O Estado de São Paulo, n. 44.670, 17/05/2016. Economia, p. B1

Governo fez manobra com recursos do BC para pagar pedalada, mostra estudo

Contabilidade criativa. Economistas dizem que o governo usou R$ 50 bilhões do Banco Central para quitar pedaladas, por meio de uma operação triangular: BC e Tesouro Nacional negam que o recurso foi usado para este fim, de modo irregular

Por: Alexa Salomão

 

Desde a virada do ano, economistas que acompanham as contas públicas dedicam artigos a um tema árido: descrever como o Banco Central estaria emprestando dinheiro para o Tesouro Nacional, o que é proibido por lei no Brasil, tanto pela Lei de Responsabilidade Fiscal quanto pela Constituição. Em dezembro, o tal repasse teria sido decisivo para quitar “pedaladas”, jargão usado para débitos protelados pelo Tesouro nos bancos públicos e autarquias.
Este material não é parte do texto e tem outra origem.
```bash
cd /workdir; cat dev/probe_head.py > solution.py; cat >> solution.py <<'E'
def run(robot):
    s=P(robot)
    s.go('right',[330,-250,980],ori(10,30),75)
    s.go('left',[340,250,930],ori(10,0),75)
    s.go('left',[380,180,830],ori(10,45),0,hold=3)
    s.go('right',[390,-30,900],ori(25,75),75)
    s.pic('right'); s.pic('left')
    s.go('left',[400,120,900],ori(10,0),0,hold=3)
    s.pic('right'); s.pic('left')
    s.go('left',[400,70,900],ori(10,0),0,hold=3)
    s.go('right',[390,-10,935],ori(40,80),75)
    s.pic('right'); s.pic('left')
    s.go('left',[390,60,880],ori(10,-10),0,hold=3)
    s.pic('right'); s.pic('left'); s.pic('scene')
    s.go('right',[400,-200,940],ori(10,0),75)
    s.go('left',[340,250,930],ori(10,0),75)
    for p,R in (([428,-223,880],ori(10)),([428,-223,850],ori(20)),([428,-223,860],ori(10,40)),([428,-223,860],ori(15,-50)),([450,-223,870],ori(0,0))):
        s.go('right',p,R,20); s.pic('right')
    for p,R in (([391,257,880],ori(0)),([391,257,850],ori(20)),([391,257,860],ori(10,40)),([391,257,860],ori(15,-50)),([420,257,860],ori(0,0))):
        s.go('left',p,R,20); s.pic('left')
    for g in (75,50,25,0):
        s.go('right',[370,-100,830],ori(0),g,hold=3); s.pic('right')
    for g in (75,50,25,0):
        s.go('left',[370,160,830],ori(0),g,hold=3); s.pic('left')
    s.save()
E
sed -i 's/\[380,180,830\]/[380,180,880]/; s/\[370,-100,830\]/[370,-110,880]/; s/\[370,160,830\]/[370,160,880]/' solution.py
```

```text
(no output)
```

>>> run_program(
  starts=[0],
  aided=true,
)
O governo negou a estratégia, mas levantamento de um grupo de economistas ligados ao Senado, obtido pelo ‘Estado’, sustenta que a operação ocorreu.

Para eles, o remanejamento de R$ 50 bilhões do Banco Central foi indispensável para o governo fechar a conta e pagar as pedaladas. A sutileza da operação está no fato de o dinheiro do Banco Central não ter sido usado diretamente nas pedaladas.

O que ocorreu foi uma triangulação de recursos.

A operação teria se dado da seguinte forma: utilizando duas Medidas Provisórias e quatro portarias, a maior parte emitida às vésperas das festas de fim de ano, o governo remanejou uma série de recursos públicos para poder pagar as pedaladas e, de quebra, cobrir um déficit na Previdência.

Nesse tira daqui, coloca para lá, cerca de R$ 54 bilhões que eram destinados ao pagamento da dívida pública em dezembro tiveram outro destino.Desse total, as pedaladas receberam R$ 21,1 bilhões, que saíram do chamado colchão de liquidez, que é uma espécie de reserva do caixa público.Outros R$21,8 bilhões, também do colchão de liquidez, e R$ 11,7 bilhões de remuneração da conta única – que também iriam para pagar dívida pública – foram transferidos para cobrir o déficit da Previdência.

Foi preciso, então, restituir o recurso destinado ao pagamento da dívida.Segundo os economistas que fizeram o levantamento, é nesse ponto que o dinheiro do BC se tornou indispensável.

Há um detalhe importante: repasses do BC ao Tesouro precisam ser obrigatoriamente usados no serviço da dívida.

Por coincidência, em dezembro, o Ministério do Planejamento emitiu uma portaria que abriu espaço para que o Tesouro tivesse acesso a R$ 103 bilhões de recursos do BC.

E o Tesouro usou R$ 50 bilhões desse dinheiro.

“O que a gente constatou é que pegaram o dinheiro do colchão de liquidez, destinado à dívida, e pagaram as pedaladas; e para cobrir os juros e amortizações da dívida, eles usaram o dinheiro do Banco Central. Houve uma substituição de fontes de recursos”, diz Marcos Mendes, consultor legislativo do Senado, um dos integrantes do grupo que destrinchou o pagamento das pedaladas.

Procurado pela reportagem, o BC declarou,em nota, que havia sobra de recursos no colchão de liquidez, mas não negou a operação.O Ministério da Fazenda encaminhou nota onde negou o uso do dinheiro do BC nas pedaladas,mas também não abordou a questão da triangulação, considerada a peça chave da operação.

“Não adianta: não há como negar que a contabilidade criativa e a pedalada ainda estão sendo usadas, porque está tudo registrado”, diz Felipe Salto, assessor econômico do senador José Serra,que também participou do estudo.

Leonardo Cezar Ribeiro,outro assessor do gabinete, seguiu o caminho do dinheiro para identificar o uso do recurso do BC. “As portarias, MPs e o Sistema Integrado de Administração Financeira do Governo, o Siafi, mostram a operação”, diz.

Também participaram do levantamento os economistas José Roberto Afonso, pesquisador do Instituto Brasileiro de Economia da Fundação Getulio Vargas, e Marcos Köhler, também assessor de Serra. Os economistas também questionam a origem do dinheiro do Banco Central.